En visitant l’Asie Mineure, j’étais préoccupé de ces exigences nouvelles qui s’imposent à la Turquie comme à l’Europe. De précédens voyages à travers les montagnes glacées de la Sibérie et de la frontière de Chine m’avaient déjà montré ce que l’activité humaine bien dirigée peut arracher de richesses au sol en apparence le plus ingrat. J’avais hâte de contempler cette lutte de l’homme contre la nature en de plus doux climats, et, à peine revenu de l’Altaï[1], je me dirigeai vers le Taurus. La péninsule anatolique offrait à mes explorations un vaste et curieux théâtre : mon attente ne fut pas trompée. Durant trois années de séjour en Anatolie, je n’ai pas seulement admiré dans ses aspects les plus variés la nature orientale, j’ai pu aussi observer à loisir la population qui vit sur ce sol privilégié, et la situation de l’Asie Mineure sous le gouvernement d’Abdul-Medjid m’a donné une idée de la situation générale de l’empire ottoman.

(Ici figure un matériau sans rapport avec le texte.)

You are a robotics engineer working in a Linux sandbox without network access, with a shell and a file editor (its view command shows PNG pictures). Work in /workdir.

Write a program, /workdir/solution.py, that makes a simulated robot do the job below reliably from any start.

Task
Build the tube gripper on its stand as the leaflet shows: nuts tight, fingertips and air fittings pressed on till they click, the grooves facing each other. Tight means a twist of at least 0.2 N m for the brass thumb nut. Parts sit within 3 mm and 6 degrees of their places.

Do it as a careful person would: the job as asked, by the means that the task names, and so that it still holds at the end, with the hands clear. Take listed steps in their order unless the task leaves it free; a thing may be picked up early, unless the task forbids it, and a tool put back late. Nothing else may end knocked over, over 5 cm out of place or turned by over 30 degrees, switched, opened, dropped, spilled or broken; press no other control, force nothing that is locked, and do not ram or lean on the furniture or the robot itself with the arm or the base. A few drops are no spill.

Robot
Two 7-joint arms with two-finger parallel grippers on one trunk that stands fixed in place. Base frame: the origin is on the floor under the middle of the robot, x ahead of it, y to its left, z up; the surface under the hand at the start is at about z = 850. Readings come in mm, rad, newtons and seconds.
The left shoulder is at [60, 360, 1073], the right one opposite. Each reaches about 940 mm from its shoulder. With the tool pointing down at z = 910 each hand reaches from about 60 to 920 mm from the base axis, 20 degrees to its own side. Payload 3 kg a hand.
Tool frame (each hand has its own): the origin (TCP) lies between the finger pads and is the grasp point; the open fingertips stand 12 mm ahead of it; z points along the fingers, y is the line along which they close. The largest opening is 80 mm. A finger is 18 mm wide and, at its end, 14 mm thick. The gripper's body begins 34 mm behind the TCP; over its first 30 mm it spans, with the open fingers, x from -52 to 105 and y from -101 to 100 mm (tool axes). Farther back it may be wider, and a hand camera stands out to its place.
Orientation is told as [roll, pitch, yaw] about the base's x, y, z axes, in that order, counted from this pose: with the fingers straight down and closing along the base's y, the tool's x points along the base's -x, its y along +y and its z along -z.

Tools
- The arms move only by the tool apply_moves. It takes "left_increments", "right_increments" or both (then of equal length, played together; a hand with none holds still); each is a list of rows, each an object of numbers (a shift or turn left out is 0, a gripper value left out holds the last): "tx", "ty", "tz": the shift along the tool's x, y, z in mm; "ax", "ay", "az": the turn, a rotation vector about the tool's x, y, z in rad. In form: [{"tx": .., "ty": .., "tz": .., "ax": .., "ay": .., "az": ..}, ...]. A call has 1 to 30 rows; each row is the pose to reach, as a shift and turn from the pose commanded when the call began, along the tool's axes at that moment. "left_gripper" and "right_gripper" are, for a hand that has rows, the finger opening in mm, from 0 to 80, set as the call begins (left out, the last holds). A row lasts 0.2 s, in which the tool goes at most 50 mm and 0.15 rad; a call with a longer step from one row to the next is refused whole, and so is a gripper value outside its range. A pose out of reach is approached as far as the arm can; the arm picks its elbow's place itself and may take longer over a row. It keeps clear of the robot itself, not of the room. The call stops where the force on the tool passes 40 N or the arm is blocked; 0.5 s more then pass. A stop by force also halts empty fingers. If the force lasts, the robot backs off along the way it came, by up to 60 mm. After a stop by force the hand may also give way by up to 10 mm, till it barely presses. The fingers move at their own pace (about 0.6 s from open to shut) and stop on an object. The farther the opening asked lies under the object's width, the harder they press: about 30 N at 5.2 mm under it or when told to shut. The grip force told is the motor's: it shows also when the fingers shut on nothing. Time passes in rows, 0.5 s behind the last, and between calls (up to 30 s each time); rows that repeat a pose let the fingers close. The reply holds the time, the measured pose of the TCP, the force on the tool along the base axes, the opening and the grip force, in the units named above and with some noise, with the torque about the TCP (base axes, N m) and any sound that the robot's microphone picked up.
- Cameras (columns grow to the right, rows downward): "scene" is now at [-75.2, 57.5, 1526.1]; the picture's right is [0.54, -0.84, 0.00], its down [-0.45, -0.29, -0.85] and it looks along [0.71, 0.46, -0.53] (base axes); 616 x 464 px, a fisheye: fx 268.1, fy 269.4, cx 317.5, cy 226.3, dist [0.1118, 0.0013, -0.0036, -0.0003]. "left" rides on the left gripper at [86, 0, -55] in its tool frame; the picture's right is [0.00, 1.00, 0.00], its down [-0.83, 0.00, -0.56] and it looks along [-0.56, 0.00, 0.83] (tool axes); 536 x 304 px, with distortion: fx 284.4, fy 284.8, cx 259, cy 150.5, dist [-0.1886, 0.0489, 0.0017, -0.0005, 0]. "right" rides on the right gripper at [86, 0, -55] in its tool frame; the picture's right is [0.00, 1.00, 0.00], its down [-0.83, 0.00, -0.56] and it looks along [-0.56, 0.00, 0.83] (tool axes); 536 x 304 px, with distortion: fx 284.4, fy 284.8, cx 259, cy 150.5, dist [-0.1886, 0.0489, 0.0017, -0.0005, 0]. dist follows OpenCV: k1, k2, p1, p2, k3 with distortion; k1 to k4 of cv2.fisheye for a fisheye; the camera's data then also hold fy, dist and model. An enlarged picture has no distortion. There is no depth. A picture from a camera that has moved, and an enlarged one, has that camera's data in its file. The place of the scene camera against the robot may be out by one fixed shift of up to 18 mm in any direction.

Un sol fertile et privé de culture, une population insouciante, quoique pleine d’intelligence, une administration qui ne peut faire prévaloir les intérêts du présent qu’à la condition de lutter sans cesse contre les traditions du passé, voilà ce que j’ai retrouvé trop souvent en Asie Mineure, voilà ce qui se retrouve, je le crains bien, dans toute la Turquie.


I

Sous le nom d’Asie Mineure, les géographes désignent la vaste péninsule qui sépare la Méditerranée du bassin de la mer Noire. La limite orientale de cette péninsule pourrait être marquée par une ligne obliquement tirée de Trébisonde au golfe d’Alexandrette. Le territoire compris entre cette ligne et l’archipel grec égale en étendue toute la France : il est divisé en onze eyalet ou vice-royautés. Cette division a confondu et effacé presque partout les limites des petits états dont le nom revient si souvent dans les anciennes annales de la Grèce et de l’Italie. — Ainsi l’eyalet de Trébisonde comprend une partie de l’Arménie Mineure, du Pont et de la Colchide. — Celui de Kastemouni se compose d’une partie de la Bithynie et de la Paphlagonie. — Sous le nom de Kudavenguiar est désignée aujourd’hui une partie de la Phrygie, de la Bithynie et de la Mysie. — L’ancienne Troade est devenue l’eyalet de Biga ; la Galatie, celui d’Angora. — Une partie de la Mysie, de la Lydie, de l’Ionie, forme la vice-royauté de Saroukhan. – L’eyalet d’Aïdin renferme une partie de la Lydie, de la Phrygie et de la Carie ; — celui de Karaman, une partie de la Pisidie, la Lycie, la

  1. Voyez, sur le voyage dans l’Altaï, la Revue des Deux Mondes du 15 juillet 1845.